Allegation came in anonymous letter

The allegation came to the KHSAA in a one-page, anonymous letter. The KHSAA first notified the school verbally, then later faxed a copy of the letter to school officials.

The KHSAA did not investigate the complaint, allowing the school to conduct an internal investigation. Jackson was notified verbally of his suspension for Lincoln's season-opening game Dec. 2, and once the matter was believed to be closed, the school "discarded the faxed document received from KHSAA outlining the allegation." Because the KHSAA did not conduct an investigation, it also threw away the original letter.

The Advocate-Messenger later requested copies of all records and communication relating to the school's investigation under the open records act.

Bensenhaver wrote that the Advocate would be entitled to a copy of the letter, citing established case law that states that the public "has a right to know what complaints have been made. Once final action is taken, the initial complaints must be subject to public scrutiny. (Any) attempt to categorize complaints as formal public complaints and private individual complaints has no bearing on whether such complaints must be released."

Bensenhaver's opinion states that while the school's inability to produce the letter cannot be declared an open records violation, "we believe that its failure to implement an adequate program for insuring records preservation constitutes a subversion of the intent of the act."

AG's office recommending review

The attorney general's office is recommending a review by the Kentucky Department of Libraries and Archives' public records division "to determine if additional inquiry is warranted."

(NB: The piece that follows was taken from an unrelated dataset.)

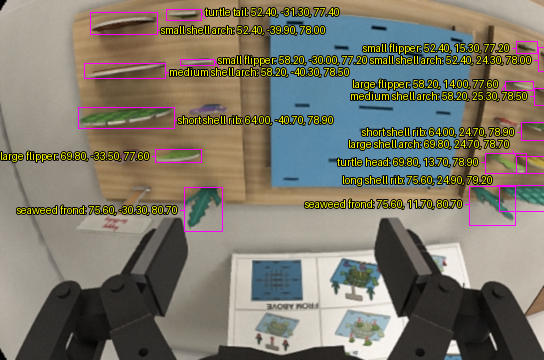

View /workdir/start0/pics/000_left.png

However, the attorney general's opinion also concluded that records of communication requested by the Advocate that were "preliminary in nature" were exempt from the open records statute.

The school provided the attorney general's office with copies of the "handful of e-mails containing information gathered by (co-athletic director Julie) Lair during her investigation," that were not part of the final action taken.

Bensenhaver's opinion said the content of those e-mails cannot be disclosed but said they included an e-mail from Lair to KHSAA assistant commissioner Julian Tackett detailing her findings and recommending a disciplinary action that ultimately was not adopted by the school.

Lincoln principal Ty Howard declined to comment on which school officials recommended the penalty that was enforced or why Lair's recommended punishment was not followed.

"Because the undocumented final disciplinary action taken by the high school did not track the disciplinary action Lair recommended, we must infer that the high school did not adopt her findings or recommendations as part of its final action," Bensenhaver wrote in her opinion.

"Since this was not the 'punishment' Lair recommended in her Aug. 18 e-mail to Tackett, it is unclear when her recommendation was rejected, by whom it was rejected and why she was charged with 'implement(ing) the punishment of a one-game suspension.'"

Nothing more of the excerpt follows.